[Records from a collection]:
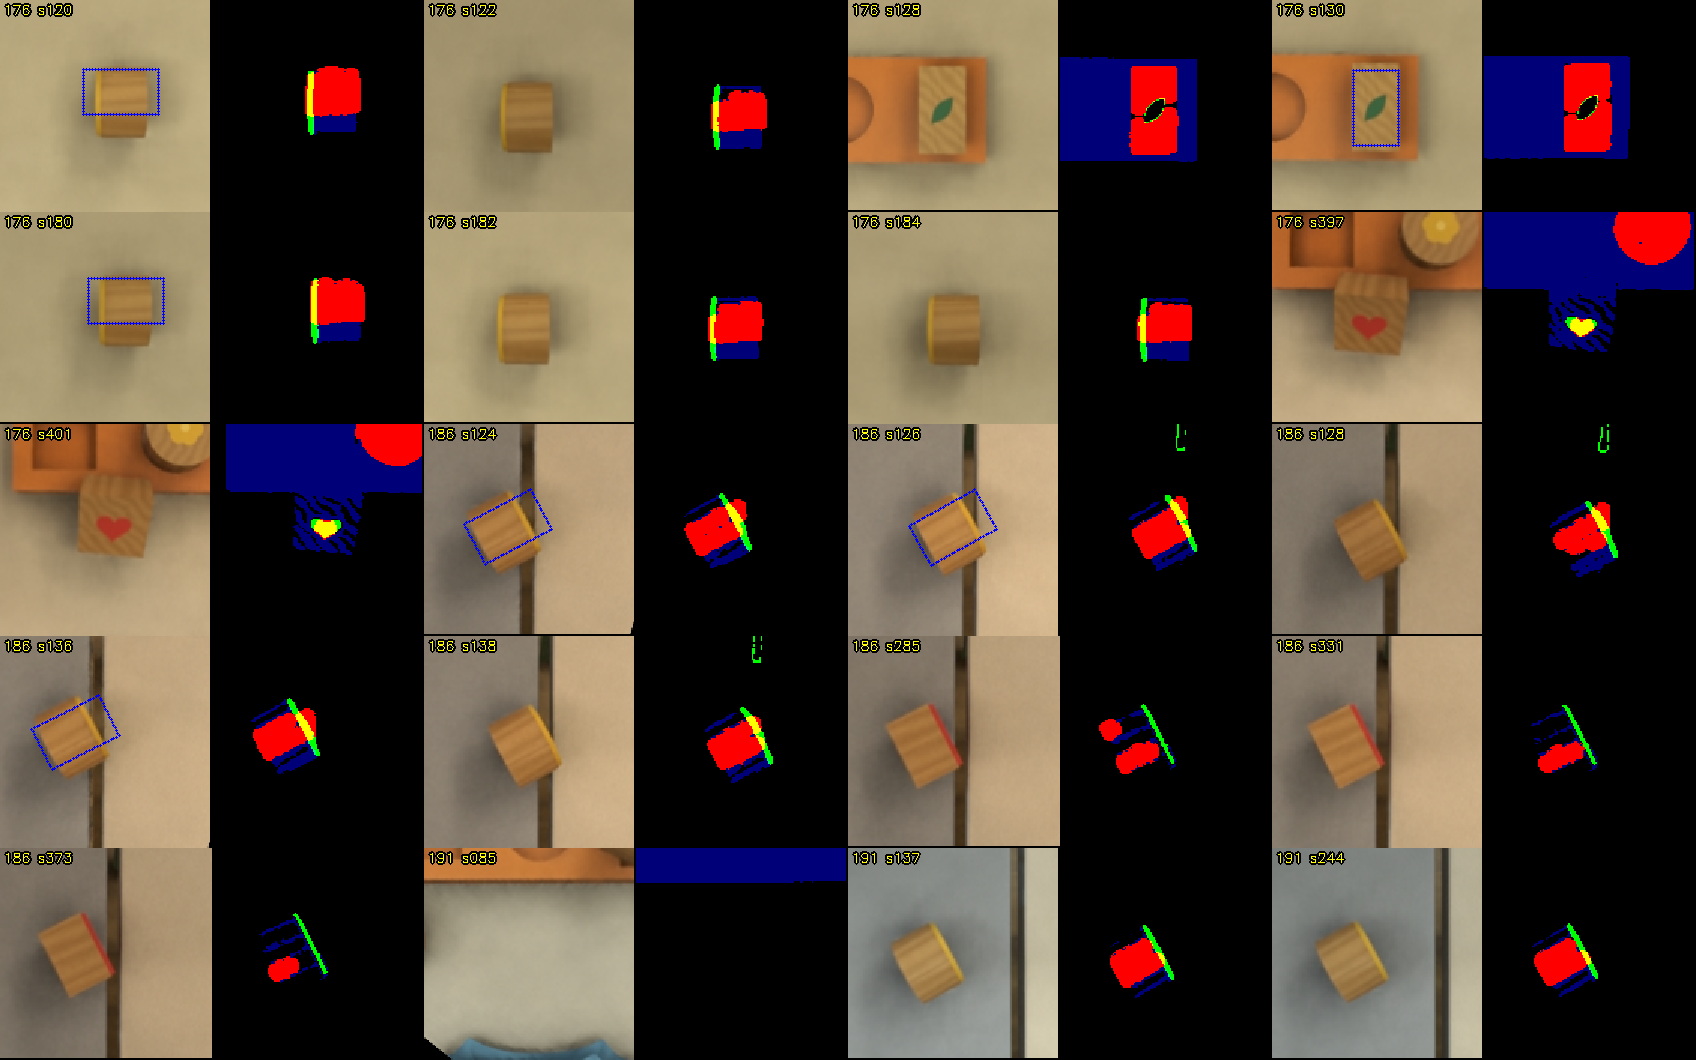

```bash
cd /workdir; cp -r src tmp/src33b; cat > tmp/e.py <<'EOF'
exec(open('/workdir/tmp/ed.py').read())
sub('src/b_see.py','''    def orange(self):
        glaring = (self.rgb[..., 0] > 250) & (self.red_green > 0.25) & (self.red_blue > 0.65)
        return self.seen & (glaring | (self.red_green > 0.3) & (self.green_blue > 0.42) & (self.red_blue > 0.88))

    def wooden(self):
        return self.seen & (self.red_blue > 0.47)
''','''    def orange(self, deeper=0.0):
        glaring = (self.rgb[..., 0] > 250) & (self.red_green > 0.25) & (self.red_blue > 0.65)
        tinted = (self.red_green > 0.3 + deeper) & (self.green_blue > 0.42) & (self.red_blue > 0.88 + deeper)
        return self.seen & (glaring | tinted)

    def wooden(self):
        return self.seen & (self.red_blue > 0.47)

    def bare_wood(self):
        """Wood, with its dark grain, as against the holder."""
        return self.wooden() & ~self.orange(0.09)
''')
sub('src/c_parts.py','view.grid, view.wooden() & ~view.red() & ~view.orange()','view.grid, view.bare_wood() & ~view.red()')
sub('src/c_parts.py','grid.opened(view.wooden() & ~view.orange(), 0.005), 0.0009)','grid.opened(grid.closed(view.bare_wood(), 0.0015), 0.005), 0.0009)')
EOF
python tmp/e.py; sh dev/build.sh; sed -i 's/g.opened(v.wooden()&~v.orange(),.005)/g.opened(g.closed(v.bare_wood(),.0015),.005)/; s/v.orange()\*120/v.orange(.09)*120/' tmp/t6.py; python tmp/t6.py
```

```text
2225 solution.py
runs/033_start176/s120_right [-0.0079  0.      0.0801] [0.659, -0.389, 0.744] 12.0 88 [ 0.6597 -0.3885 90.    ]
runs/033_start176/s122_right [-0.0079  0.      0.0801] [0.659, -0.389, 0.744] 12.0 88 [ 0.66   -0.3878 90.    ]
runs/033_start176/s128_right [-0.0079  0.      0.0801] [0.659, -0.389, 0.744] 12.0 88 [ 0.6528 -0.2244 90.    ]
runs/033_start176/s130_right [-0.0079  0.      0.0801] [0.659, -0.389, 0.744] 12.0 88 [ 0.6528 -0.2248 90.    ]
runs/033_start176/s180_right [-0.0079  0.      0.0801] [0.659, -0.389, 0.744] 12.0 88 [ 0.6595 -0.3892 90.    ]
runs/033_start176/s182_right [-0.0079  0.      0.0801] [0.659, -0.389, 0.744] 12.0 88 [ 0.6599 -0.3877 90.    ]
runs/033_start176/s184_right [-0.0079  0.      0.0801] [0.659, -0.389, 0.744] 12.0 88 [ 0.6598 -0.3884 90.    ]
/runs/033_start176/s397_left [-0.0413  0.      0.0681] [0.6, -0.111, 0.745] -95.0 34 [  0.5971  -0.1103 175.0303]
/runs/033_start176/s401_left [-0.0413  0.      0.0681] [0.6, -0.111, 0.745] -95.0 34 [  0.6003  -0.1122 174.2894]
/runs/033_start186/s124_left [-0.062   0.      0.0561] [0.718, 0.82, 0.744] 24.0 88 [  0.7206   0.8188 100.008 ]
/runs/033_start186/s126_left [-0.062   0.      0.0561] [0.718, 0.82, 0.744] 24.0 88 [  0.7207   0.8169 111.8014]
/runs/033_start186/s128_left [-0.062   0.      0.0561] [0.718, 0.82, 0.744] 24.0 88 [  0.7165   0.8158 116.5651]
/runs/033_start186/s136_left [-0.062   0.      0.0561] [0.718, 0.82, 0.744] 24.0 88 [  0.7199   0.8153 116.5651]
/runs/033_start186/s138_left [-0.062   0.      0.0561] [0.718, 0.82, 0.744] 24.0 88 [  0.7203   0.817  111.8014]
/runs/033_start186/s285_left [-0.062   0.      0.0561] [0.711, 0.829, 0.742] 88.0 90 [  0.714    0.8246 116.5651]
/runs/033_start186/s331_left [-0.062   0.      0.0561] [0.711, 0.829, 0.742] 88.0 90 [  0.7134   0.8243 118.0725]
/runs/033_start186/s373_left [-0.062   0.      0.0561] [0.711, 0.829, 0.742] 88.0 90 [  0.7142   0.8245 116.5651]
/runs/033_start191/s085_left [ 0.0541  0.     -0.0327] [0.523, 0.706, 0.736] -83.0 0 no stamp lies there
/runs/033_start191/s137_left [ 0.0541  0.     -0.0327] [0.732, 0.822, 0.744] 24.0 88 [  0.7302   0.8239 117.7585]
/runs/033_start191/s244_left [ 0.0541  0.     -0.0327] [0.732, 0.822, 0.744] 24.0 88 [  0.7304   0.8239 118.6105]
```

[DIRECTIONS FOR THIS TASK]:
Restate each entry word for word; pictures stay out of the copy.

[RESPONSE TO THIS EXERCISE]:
```bash
cd /workdir; cp -r src tmp/src33b; cat > tmp/e.py <<'EOF'
exec(open('/workdir/tmp/ed.py').read())
sub('src/b_see.py','''    def orange(self):
        glaring = (self.rgb[..., 0] > 250) & (self.red_green > 0.25) & (self.red_blue > 0.65)
        return self.seen & (glaring | (self.red_green > 0.3) & (self.green_blue > 0.42) & (self.red_blue > 0.88))

    def wooden(self):
        return self.seen & (self.red_blue > 0.47)
''','''    def orange(self, deeper=0.0):
        glaring = (self.rgb[..., 0] > 250) & (self.red_green > 0.25) & (self.red_blue > 0.65)
        tinted = (self.red_green > 0.3 + deeper) & (self.green_blue > 0.42) & (self.red_blue > 0.88 + deeper)
        return self.seen & (glaring | tinted)

    def wooden(self):
        return self.seen & (self.red_blue > 0.47)

    def bare_wood(self):
        """Wood, with its dark grain, as against the holder."""
        return self.wooden() & ~self.orange(0.09)
''')
sub('src/c_parts.py','view.grid, view.wooden() & ~view.red() & ~view.orange()','view.grid, view.bare_wood() & ~view.red()')
sub('src/c_parts.py','grid.opened(view.wooden() & ~view.orange(), 0.005), 0.0009)','grid.opened(grid.closed(view.bare_wood(), 0.0015), 0.005), 0.0009)')
EOF
python tmp/e.py; sh dev/build.sh; sed -i 's/g.opened(v.wooden()&~v.orange(),.005)/g.opened(g.closed(v.bare_wood(),.0015),.005)/; s/v.orange()\*120/v.orange(.09)*120/' tmp/t6.py; python tmp/t6.py
```

```text
2225 solution.py
runs/033_start176/s120_right [-0.0079  0.      0.0801] [0.659, -0.389, 0.744] 12.0 88 [ 0.6597 -0.3885 90.    ]
runs/033_start176/s122_right [-0.0079  0.      0.0801] [0.659, -0.389, 0.744] 12.0 88 [ 0.66   -0.3878 90.    ]
runs/033_start176/s128_right [-0.0079  0.      0.0801] [0.659, -0.389, 0.744] 12.0 88 [ 0.6528 -0.2244 90.    ]
runs/033_start176/s130_right [-0.0079  0.      0.0801] [0.659, -0.389, 0.744] 12.0 88 [ 0.6528 -0.2248 90.    ]
runs/033_start176/s180_right [-0.0079  0.      0.0801] [0.659, -0.389, 0.744] 12.0 88 [ 0.6595 -0.3892 90.    ]
runs/033_start176/s182_right [-0.0079  0.      0.0801] [0.659, -0.389, 0.744] 12.0 88 [ 0.6599 -0.3877 90.    ]
runs/033_start176/s184_right [-0.0079  0.      0.0801] [0.659, -0.389, 0.744] 12.0 88 [ 0.6598 -0.3884 90.    ]
/runs/033_start176/s397_left [-0.0413  0.      0.0681] [0.6, -0.111, 0.745] -95.0 34 [  0.5971  -0.1103 175.0303]
/runs/033_start176/s401_left [-0.0413  0.      0.0681] [0.6, -0.111, 0.745] -95.0 34 [  0.6003  -0.1122 174.2894]
/runs/033_start186/s124_left [-0.062   0.      0.0561] [0.718, 0.82, 0.744] 24.0 88 [  0.7206   0.8188 100.008 ]
/runs/033_start186/s126_left [-0.062   0.      0.0561] [0.718, 0.82, 0.744] 24.0 88 [  0.7207   0.8169 111.8014]
/runs/033_start186/s128_left [-0.062   0.      0.0561] [0.718, 0.82, 0.744] 24.0 88 [  0.7165   0.8158 116.5651]
/runs/033_start186/s136_left [-0.062   0.      0.0561] [0.718, 0.82, 0.744] 24.0 88 [  0.7199   0.8153 116.5651]
/runs/033_start186/s138_left [-0.062   0.      0.0561] [0.718, 0.82, 0.744] 24.0 88 [  0.7203   0.817  111.8014]
/runs/033_start186/s285_left [-0.062   0.      0.0561] [0.711, 0.829, 0.742] 88.0 90 [  0.714    0.8246 116.5651]
/runs/033_start186/s331_left [-0.062   0.      0.0561] [0.711, 0.829, 0.742] 88.0 90 [  0.7134   0.8243 118.0725]
/runs/033_start186/s373_left [-0.062   0.      0.0561] [0.711, 0.829, 0.742] 88.0 90 [  0.7142   0.8245 116.5651]
/runs/033_start191/s085_left [ 0.0541  0.     -0.0327] [0.523, 0.706, 0.736] -83.0 0 no stamp lies there
/runs/033_start191/s137_left [ 0.0541  0.     -0.0327] [0.732, 0.822, 0.744] 24.0 88 [  0.7302   0.8239 117.7585]
/runs/033_start191/s244_left [ 0.0541  0.     -0.0327] [0.732, 0.822, 0.744] 24.0 88 [  0.7304   0.8239 118.6105]
```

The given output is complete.